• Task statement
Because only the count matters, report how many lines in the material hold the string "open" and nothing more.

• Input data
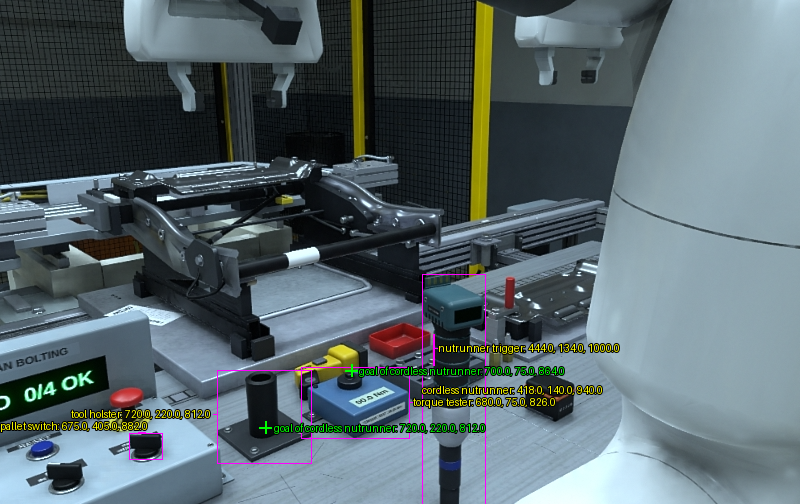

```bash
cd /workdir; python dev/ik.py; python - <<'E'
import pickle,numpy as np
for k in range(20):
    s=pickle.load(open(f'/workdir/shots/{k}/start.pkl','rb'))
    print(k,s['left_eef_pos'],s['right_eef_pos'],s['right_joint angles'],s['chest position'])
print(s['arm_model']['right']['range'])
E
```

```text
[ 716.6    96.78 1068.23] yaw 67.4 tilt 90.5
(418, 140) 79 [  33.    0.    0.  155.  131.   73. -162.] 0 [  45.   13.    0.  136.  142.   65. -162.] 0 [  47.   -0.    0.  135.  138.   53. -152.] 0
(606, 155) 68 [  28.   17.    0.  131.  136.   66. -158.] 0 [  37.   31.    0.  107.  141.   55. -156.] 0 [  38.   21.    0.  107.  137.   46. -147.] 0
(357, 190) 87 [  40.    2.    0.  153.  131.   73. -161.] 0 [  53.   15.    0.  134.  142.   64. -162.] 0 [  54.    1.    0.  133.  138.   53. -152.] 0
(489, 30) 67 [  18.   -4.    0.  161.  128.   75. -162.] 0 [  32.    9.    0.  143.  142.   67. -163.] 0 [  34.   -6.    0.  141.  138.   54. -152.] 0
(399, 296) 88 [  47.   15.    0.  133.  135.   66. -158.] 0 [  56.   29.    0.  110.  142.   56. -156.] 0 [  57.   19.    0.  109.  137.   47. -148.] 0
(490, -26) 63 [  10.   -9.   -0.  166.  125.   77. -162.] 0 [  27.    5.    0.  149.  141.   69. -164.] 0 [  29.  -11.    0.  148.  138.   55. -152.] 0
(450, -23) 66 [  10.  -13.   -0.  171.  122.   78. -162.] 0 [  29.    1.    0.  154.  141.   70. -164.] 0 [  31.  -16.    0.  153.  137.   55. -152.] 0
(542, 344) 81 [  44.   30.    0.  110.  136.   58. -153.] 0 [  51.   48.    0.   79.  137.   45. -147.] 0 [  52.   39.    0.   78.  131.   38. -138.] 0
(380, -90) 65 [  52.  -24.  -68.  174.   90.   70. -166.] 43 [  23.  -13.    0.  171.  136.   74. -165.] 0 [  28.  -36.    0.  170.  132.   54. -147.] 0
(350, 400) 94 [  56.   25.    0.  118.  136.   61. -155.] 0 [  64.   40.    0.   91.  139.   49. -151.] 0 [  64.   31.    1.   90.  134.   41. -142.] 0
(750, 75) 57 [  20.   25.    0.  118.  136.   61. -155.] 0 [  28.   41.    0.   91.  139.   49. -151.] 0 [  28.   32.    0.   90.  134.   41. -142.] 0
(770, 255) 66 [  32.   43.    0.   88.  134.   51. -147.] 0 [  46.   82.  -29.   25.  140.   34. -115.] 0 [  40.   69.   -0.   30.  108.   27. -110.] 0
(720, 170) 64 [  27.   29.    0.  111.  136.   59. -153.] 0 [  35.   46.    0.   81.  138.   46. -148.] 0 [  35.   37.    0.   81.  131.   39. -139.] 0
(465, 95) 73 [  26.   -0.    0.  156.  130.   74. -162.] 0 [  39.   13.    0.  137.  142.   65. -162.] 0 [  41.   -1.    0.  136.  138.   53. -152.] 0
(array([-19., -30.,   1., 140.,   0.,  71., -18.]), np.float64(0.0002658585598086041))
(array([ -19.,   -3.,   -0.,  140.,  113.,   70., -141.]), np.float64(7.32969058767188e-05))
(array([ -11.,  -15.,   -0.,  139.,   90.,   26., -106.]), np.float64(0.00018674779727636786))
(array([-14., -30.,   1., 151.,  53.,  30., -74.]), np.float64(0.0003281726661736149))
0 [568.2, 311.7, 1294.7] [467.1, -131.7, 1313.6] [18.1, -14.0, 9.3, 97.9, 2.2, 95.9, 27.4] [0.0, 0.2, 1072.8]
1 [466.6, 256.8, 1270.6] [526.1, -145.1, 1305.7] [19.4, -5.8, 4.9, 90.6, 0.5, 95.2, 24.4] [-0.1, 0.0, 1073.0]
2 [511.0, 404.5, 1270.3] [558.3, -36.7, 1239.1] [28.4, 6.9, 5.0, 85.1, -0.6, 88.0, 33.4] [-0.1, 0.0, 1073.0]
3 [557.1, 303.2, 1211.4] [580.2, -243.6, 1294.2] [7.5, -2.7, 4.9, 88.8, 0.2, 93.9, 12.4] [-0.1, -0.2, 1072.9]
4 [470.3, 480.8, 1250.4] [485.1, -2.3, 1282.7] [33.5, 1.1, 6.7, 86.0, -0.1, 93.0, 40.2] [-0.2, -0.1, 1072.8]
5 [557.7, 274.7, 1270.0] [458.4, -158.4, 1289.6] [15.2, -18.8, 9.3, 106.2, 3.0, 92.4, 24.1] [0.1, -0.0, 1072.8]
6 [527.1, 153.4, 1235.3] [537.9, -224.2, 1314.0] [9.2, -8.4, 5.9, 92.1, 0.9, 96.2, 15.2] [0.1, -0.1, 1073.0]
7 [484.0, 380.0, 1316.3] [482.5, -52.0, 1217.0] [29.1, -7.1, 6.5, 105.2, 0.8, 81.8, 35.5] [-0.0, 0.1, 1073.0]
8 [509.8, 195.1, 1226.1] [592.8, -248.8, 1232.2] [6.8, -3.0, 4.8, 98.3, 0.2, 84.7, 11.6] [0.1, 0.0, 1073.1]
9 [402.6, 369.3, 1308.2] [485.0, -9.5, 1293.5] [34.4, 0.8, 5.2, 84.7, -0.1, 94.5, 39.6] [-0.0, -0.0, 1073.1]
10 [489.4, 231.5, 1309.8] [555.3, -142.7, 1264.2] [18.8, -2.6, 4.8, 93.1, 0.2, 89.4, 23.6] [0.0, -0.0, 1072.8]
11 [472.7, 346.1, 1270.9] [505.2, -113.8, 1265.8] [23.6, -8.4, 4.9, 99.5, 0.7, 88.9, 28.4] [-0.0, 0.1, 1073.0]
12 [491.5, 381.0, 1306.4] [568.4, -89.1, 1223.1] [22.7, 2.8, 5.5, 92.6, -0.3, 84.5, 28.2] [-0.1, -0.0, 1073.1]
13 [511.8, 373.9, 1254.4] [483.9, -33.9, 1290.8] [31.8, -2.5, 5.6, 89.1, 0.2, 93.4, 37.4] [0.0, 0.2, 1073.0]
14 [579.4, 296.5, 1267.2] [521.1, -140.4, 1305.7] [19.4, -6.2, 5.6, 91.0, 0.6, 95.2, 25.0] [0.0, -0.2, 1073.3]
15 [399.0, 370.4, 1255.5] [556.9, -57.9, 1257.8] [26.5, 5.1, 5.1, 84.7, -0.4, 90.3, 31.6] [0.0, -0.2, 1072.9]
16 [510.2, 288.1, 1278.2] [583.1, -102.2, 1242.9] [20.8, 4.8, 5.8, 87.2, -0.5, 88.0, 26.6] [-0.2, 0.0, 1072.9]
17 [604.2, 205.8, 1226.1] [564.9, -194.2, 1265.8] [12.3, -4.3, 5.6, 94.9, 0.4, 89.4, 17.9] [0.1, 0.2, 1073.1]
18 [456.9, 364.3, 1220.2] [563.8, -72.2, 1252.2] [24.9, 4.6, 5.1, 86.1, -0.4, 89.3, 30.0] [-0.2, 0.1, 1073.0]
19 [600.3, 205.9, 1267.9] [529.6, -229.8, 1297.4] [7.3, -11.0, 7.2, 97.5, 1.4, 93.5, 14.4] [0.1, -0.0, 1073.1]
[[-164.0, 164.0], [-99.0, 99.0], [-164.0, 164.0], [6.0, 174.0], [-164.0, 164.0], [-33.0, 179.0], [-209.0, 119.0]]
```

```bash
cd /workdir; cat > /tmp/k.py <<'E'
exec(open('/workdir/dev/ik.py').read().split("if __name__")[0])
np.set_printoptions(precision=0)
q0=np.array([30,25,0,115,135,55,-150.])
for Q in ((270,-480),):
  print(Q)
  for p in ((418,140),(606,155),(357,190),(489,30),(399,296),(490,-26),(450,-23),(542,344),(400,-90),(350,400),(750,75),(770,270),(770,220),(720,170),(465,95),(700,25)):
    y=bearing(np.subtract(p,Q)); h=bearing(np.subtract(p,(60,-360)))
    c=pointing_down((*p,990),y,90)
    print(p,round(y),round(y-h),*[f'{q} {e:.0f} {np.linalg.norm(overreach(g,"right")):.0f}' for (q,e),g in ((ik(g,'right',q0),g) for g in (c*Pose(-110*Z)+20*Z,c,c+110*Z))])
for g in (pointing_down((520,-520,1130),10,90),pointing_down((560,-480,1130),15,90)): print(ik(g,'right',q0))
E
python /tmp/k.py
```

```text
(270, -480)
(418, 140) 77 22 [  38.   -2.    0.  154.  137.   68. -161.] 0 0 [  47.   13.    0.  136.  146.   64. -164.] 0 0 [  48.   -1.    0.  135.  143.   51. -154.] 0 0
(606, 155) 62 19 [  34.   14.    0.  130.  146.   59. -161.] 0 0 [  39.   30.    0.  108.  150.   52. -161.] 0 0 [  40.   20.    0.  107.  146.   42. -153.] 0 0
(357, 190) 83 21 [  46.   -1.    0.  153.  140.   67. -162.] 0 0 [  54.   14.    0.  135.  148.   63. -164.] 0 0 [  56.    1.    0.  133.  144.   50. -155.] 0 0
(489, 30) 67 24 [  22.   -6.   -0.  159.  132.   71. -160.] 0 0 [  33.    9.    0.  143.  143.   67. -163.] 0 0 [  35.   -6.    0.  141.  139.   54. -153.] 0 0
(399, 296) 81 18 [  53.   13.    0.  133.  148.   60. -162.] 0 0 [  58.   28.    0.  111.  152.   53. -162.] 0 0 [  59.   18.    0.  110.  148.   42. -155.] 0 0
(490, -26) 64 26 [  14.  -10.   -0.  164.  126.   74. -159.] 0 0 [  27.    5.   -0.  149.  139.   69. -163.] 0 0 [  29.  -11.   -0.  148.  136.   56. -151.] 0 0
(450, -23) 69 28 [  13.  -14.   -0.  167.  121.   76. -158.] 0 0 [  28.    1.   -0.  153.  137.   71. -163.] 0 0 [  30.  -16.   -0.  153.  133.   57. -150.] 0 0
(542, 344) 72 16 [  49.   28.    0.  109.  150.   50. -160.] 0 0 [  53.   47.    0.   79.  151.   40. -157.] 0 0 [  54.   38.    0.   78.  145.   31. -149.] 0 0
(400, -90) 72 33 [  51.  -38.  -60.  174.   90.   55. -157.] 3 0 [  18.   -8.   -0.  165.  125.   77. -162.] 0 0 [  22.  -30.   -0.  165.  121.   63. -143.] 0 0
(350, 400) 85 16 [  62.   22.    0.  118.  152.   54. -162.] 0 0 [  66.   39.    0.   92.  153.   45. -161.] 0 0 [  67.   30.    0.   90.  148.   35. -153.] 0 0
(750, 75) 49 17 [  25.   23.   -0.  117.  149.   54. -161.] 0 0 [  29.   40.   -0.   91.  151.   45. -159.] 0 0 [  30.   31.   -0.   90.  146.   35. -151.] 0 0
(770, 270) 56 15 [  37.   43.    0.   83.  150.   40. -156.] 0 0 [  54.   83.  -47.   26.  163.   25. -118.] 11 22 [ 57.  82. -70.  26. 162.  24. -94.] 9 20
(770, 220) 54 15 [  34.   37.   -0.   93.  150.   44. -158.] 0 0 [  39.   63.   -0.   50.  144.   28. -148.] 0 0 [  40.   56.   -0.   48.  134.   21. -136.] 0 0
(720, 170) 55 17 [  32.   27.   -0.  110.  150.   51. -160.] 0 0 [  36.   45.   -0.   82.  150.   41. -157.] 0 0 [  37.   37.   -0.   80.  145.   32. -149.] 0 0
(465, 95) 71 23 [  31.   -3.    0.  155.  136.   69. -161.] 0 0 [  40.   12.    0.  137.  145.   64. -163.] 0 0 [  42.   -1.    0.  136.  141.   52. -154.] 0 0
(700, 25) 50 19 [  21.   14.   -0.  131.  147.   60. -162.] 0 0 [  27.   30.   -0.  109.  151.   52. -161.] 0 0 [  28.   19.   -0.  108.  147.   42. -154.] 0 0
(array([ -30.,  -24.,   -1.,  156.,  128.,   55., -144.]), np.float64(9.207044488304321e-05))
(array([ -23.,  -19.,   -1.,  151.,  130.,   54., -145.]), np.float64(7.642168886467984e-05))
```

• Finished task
2